Foundation

I’m one of the few people who don’t think the previous version of Dune was awful. It wasn’t great but it did okay with the technology of the time and a massive story to condense. The new version, which is only half (I wouldn’t be surprised to suddenly find it becomes a trilogy; remember how that guy Tolkien took a trilogy of films and managed to write one book, The Hobbit out of it? Sort of the opposite.)

Dune is brilliantly filmed. The film has moved pieces and parts from the book around as needed for understanding. My wife, who had never read the book, understood the story and thought it was great so the film hit that key checkmark.

When I teach creative writing, I tell people to read Dune to learn how to world build. More than world build; universe build. There’s a lot going on there. The film, so far, manages to encapsulate this new universe without overly info dumping. What’s really hard is the infodump. Although never recommended, is where the novel writer has an advantage over the screenwriter; we call it narrative. There are right and wrong ways to weave it into story. One key rule: don’t tell the reader anything they need to know until the moment they absolutely need to know it.

However, the problem for those of us who’ve read the book is that it almost does the story too much justice. Nothing about the film really sticks with me because my imagination filled that void years ago when I read it. I saw a tweet today about it that resonated “I saw Dune a week ago and loved it, but haven’t thought about it since.” And that’s true.

What Dune did very well, tell a big story, is exactly what Foundation has gotten wrong.
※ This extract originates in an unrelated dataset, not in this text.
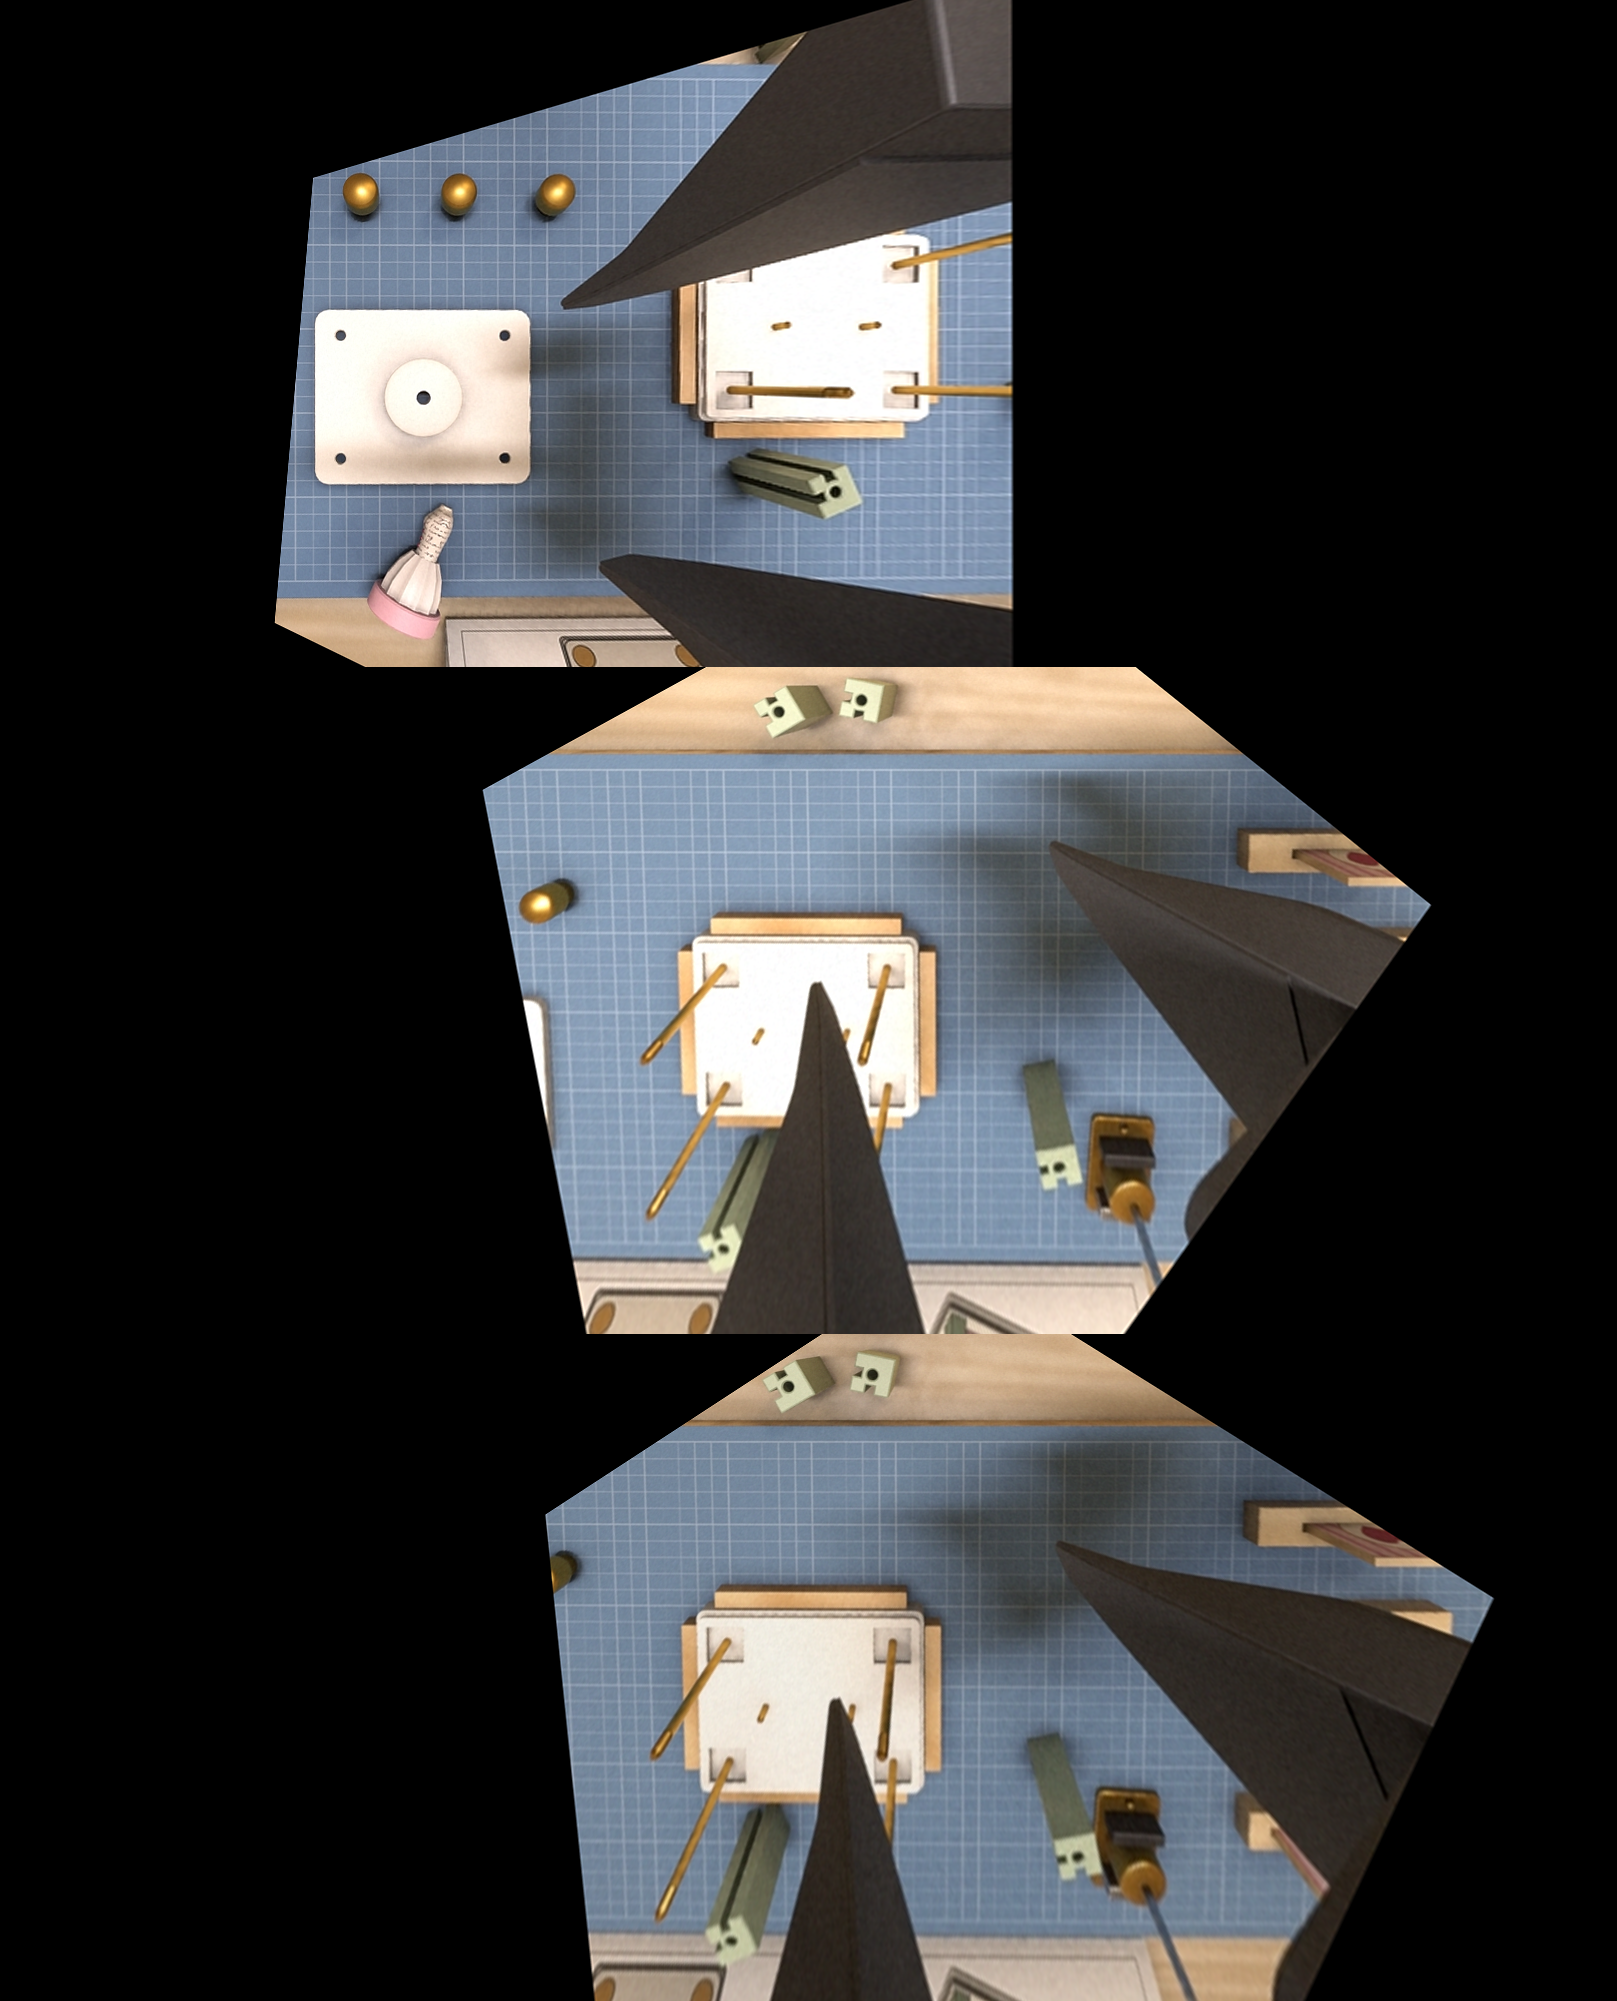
I loved the Isaac Asimov books. It’s a huge story, telling the future of mankind across the cosmos and the man who predicts the future. It covers many years and generations. A tough thing to encompass in film, but Foundation is a series with more time than Dune. Yet, the story that is being told is so small you rarely get a sense of history and importance. The focus is on characters and while that’s great, it’s lost the possibilities that as so much larger. When character development interrupts the flow of the story it’s a negative. When a character is hurrying with her father to destroy some spaceships of the invaders and they pause to have an endearing father-daughter chat (there is, like a time urgency here) it really makes you go “Huh?”

I get what the writers are trying to do: an almost impossible task of combining all the elements of future history in small stories. I’m not sure there is a better way to do it and I’m following but not engaging.

I’d held off watching the latest season of The Expanse for some reason. Perhaps four seasons wore me out. It started small in Season One with a murder investigation and now it’s huge, encompassing the Ring Gates and many worlds. Essentially though, it’s a political struggle in the Solar System. I’m now halfway through Season Five and enjoying it once more. Great world-building. It also looks real. Gear is used, people look grungy and dirty. I don’t like these scifi worlds where everything gleams. More Lion In Winter where the king has to break ice to throw water on his face.

Dune and The Expanse are highly recommended.

Foundation. Eh. I’m watching because of sunk cost, which means it’s a mistake.